On 8 December 2016, the Deir ez-Zor Military Council was created during a Syrian Democratic Forces (SDF) conference in Hasaka. The members consist of remnants of the former armed rebel council of the same name, expelled from the city by the Islamic State (IS) in 2014, having joined the SDF in November 2016. However, the pro-opposition Deir ez-Zor 24 organization denied that the military council's commander, known as Abu Khawla, was a commander in any Free Syrian Army (FSA) group.

The Deir ez-Zor Military Council participated in the Raqqa and Deir ez-Zor campaigns from 2016 to 2019 to expel the IS from those governorates. One of the military council's commanders, Khalid Awad, was killed in battle on 22 February during the Raqqa campaign. In 2018, the Deir ez-Zor Military Council clashed with and defeated pro-Assad Syrian and Russian Wagner Group mercenary forces in the Battle of Khasham during the Deir ez-Zor campaign.

The military council's numbers were boosted by a defection of 800 fighters from the militia group Elite Forces on 25 August 2017, prior to the beginning of the Deir ez-Zor campaign. The fighters, consisting of seven units of tribal fighters from al-Baggara and al-Shaitat stationed in the eastern Raqqa and southern Hasaka countrysides, accused the Elite Forces of corruption. The leader of one of the units that defected from the Elite Forces, Yasser al-Dahla, who led the Gathering of al-Baggara Youth, was arrested by SDF military police and accused of not effectively participating in the SDF's Deir ez-Zor offensive and the "lack of military discipline" on 28 September 2017. The unit denied the charges and accused the military council of preventing fighters who defected from Operation Euphrates Shield to the SDF from joining the Gathering. Dahla reportedly threatened to cease his group's participation in the Deir ez-Zor offensive. He was released some time after, and denied reports that he defected to government forces while acknowledging disputes between him and other SDF commanders.
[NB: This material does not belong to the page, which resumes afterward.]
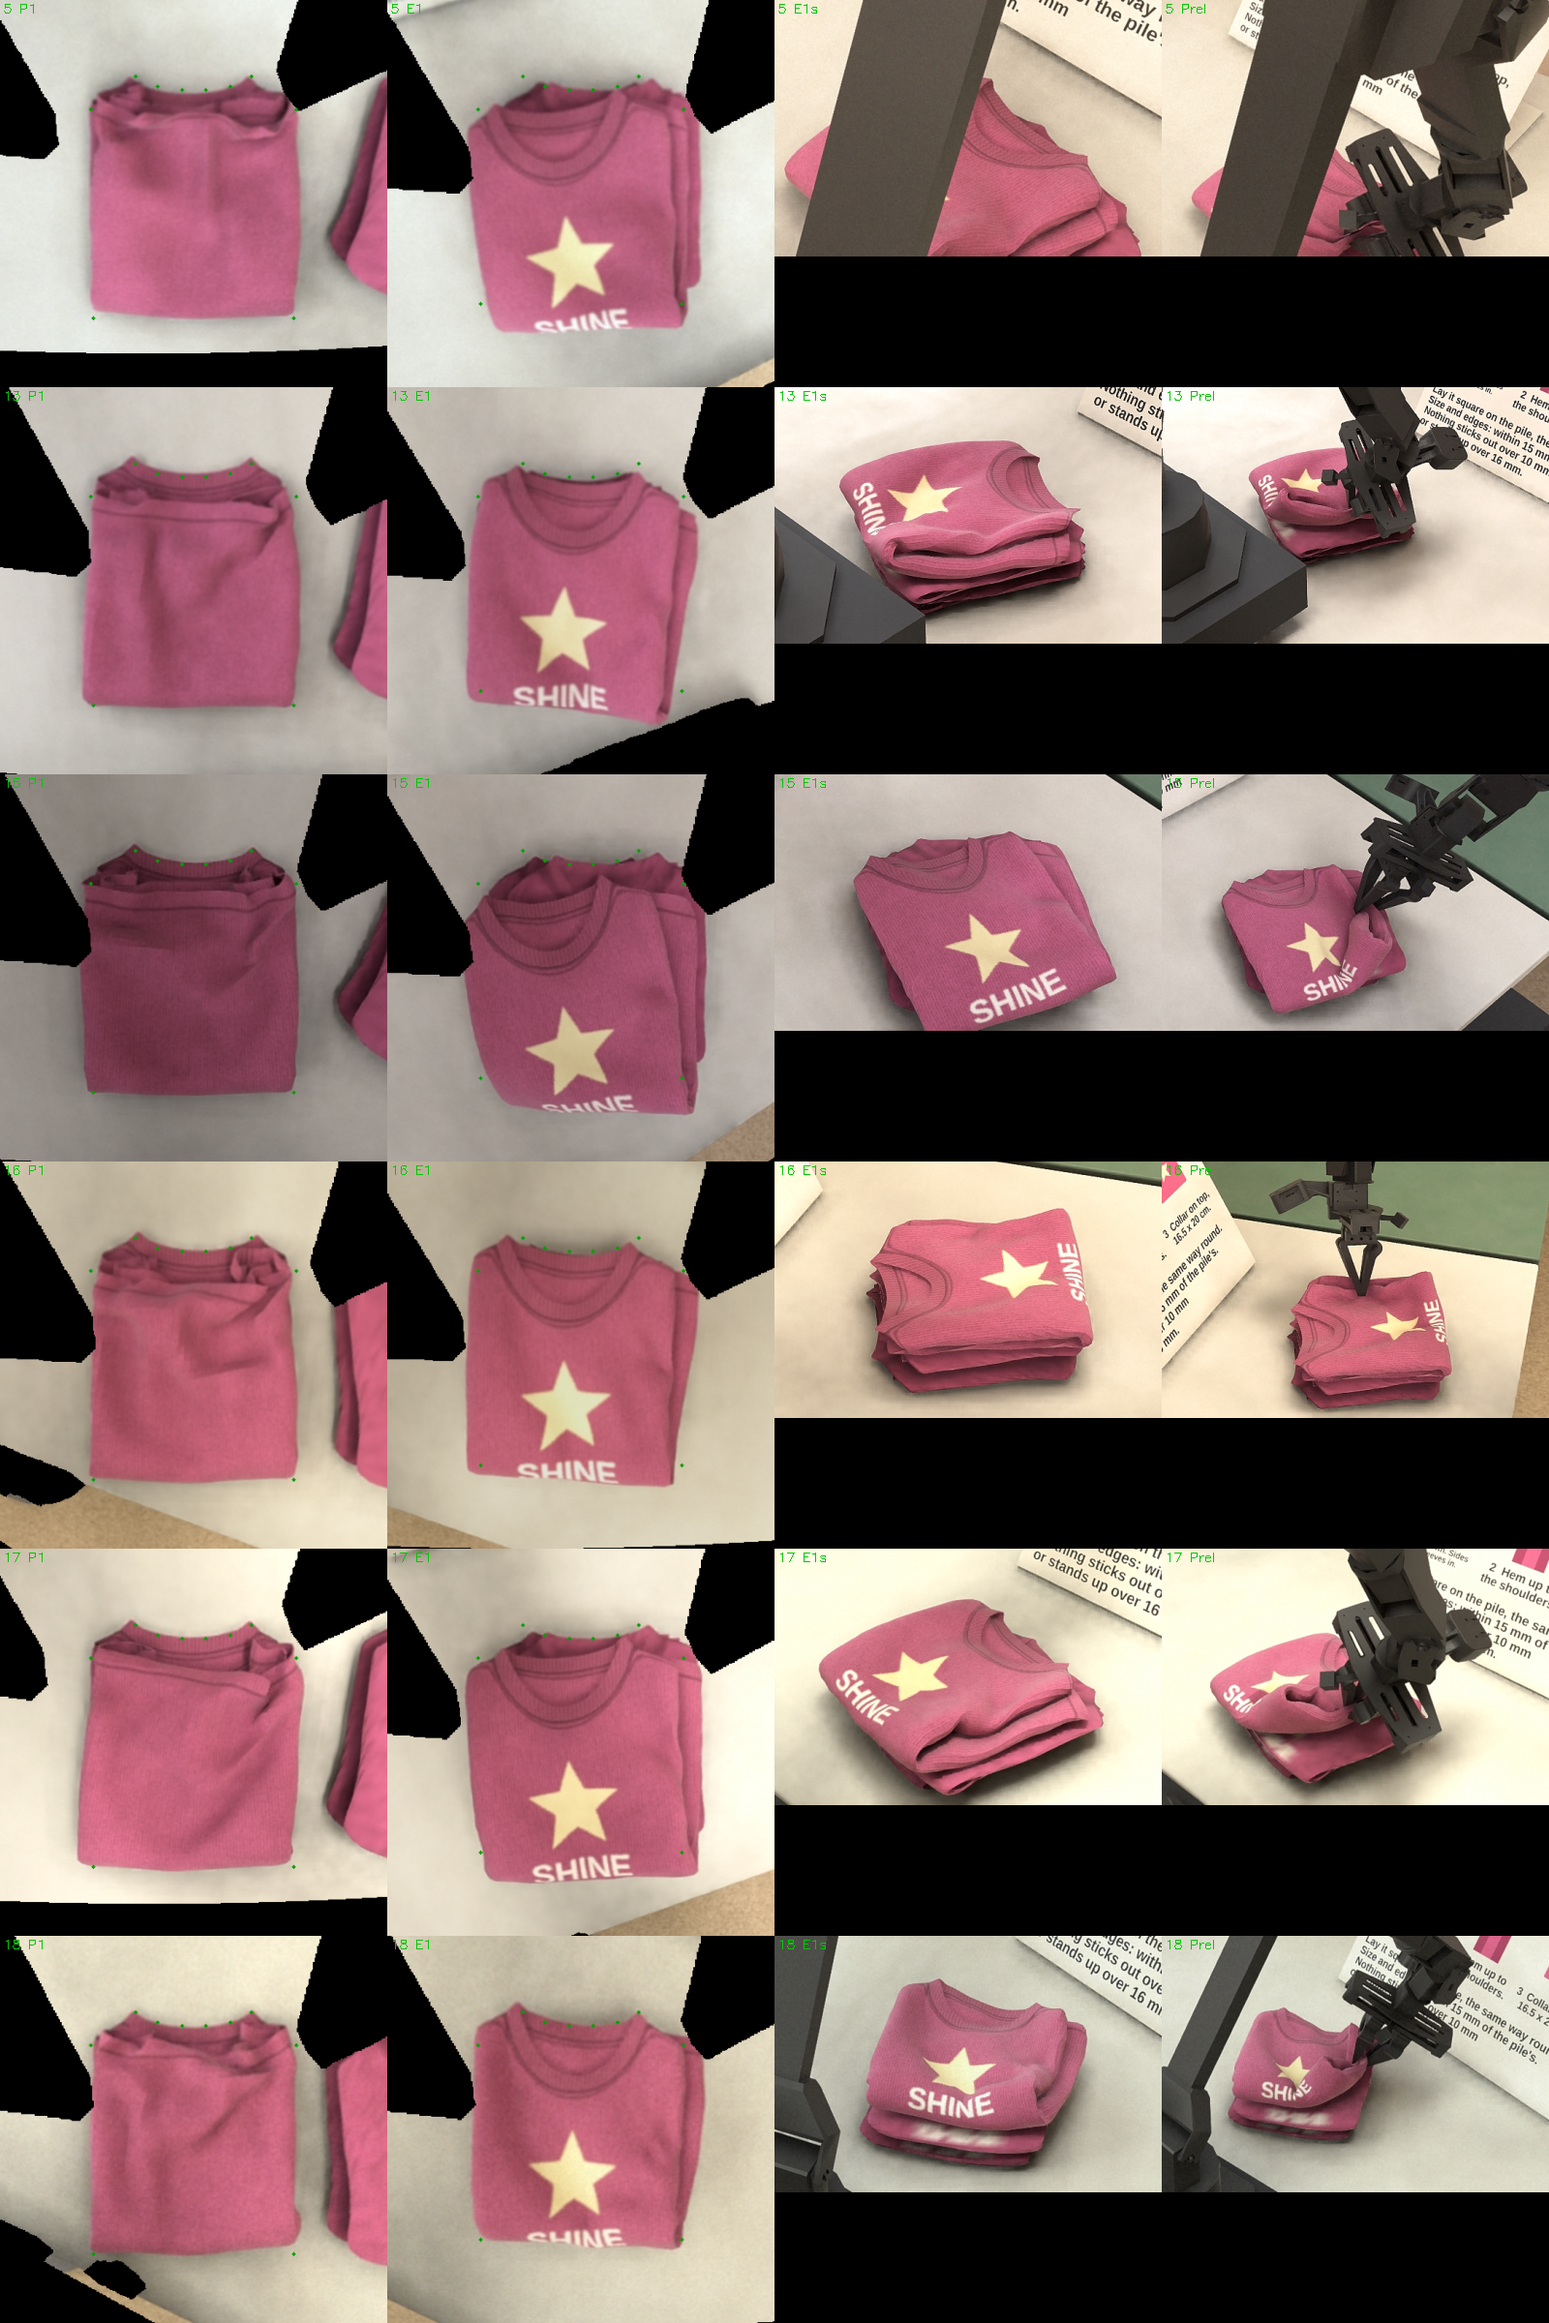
Week-long protests broke out in areas held by SDF in Deir ez-Zor after threats of attacking SDF held areas in the region were made by pro-government and Iranian-backed forces in Deir ez-Zor such as the Baqir Brigade, calling for the withdrawal of Assad government and Iranian-aligned forces from Khasham. In response to the protests, the council's field commander released a statement on behalf of the Deir ez-Zor Military Council to a tribal gathering, that they would fight pro-government and allied forces if they were to attack. The SDF also denied involvement in organizing the protests, but took no action against them. On 29 October 2019, the CJTF-OIR coalition bombarded Syrian Arab Army (SAA) positions in Deir ez-Zor, reportedly in response to the Syrian military shelling SDF-held areas in Deir ez-Zor, following the coalition's bombings clashes were also reported between the SAA and SDF in the area during which an SAA tank was destroyed.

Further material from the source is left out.